In reality, private respondent, as found earlier was not terminated on July 31, 1998. There was no constructive dismissal. Again, the successive memoranda presented by private respondent and the alleged July 31, 1998 shouting incident are not sufficient to establish her claim of harassment.
However, as to the September 1, 1998 Memorandum where the private complainant was dismissed for loss of trust and confidence, the Court finds the notice of the scheduled August 12, 1998 hearing sufficient compliance with the due process requirement.

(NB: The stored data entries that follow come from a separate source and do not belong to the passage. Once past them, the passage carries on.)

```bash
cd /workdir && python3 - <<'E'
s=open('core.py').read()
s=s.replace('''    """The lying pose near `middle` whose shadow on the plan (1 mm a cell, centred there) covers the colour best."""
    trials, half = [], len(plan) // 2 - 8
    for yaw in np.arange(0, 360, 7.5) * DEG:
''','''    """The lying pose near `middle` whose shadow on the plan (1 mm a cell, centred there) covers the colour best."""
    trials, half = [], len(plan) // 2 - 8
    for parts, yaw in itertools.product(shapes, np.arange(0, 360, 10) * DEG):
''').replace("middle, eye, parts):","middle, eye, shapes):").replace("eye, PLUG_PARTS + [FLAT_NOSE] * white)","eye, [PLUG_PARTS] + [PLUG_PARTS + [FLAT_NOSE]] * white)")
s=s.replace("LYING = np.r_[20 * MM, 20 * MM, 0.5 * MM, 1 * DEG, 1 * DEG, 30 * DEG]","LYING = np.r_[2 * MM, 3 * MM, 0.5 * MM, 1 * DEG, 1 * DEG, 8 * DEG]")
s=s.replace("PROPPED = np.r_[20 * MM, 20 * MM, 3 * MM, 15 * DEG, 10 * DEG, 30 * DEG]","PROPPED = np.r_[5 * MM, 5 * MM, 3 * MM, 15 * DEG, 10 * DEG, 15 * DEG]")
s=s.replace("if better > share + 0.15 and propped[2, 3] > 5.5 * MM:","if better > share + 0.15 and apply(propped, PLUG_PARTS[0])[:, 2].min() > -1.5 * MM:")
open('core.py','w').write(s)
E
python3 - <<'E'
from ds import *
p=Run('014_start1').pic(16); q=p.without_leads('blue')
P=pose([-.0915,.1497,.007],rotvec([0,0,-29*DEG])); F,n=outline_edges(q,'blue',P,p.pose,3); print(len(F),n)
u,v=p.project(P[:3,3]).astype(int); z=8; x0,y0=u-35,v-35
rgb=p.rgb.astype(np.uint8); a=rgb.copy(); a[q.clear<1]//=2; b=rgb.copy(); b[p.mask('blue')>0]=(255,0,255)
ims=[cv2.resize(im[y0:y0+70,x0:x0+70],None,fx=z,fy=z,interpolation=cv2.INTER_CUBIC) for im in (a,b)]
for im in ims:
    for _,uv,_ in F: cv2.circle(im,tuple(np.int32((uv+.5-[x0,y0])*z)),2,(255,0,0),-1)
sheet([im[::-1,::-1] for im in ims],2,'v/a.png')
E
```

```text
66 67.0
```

The essence of due process is simply an opportunity to be heard, or as applied to administrative proceedings, a fair and reasonable opportunity to explain one's side.74 It is not the denial of the right to be heard but denial of the opportunity to be heard that constitutes violation of due process of law.75 In the instant case, private respondent was again notified of the August 12, 1998 hearing through a letter76 dated August 8, 1998 which was received by private respondent herself.77 Clearly, private respondent was given an opportunity to be heard. However, private respondent chose not to attend the scheduled hearing because of her mistaken belief that she had already been constructively dismissed.
At this point, the Court agrees with and adopts the findings of the LA in his Decision:78
It should be remembered that the Philippine Constitution, while inexorably committed towards the protection of the working class from exploitation and unfair treatment, nevertheless mandates the policy of social justice so as to strike a balance between an avowed predilection for labor, on the one hand, and the maintenance of legal rights of capital, the proverbial hen that lays the golden egg, on the other. Indeed, we should not be unmindful of the legal norm that justice is in every case for the deserving, to be dispensed with in light of established facts, the applicable law, and existing jurisprudence.80
WHEREFORE, the instant petition is GRANTED. The Decision dated November 23, 2001 and Resolution dated July 23, 2002 of the Court of Appeals in CA-G.R. SP No. 64581 together with the Decision dated December 27, 2000 of the National Labor Relations Commission are REVERSED and SET ASIDE. The complaint of private respondent Amalia P. Kawada is DISMISSED.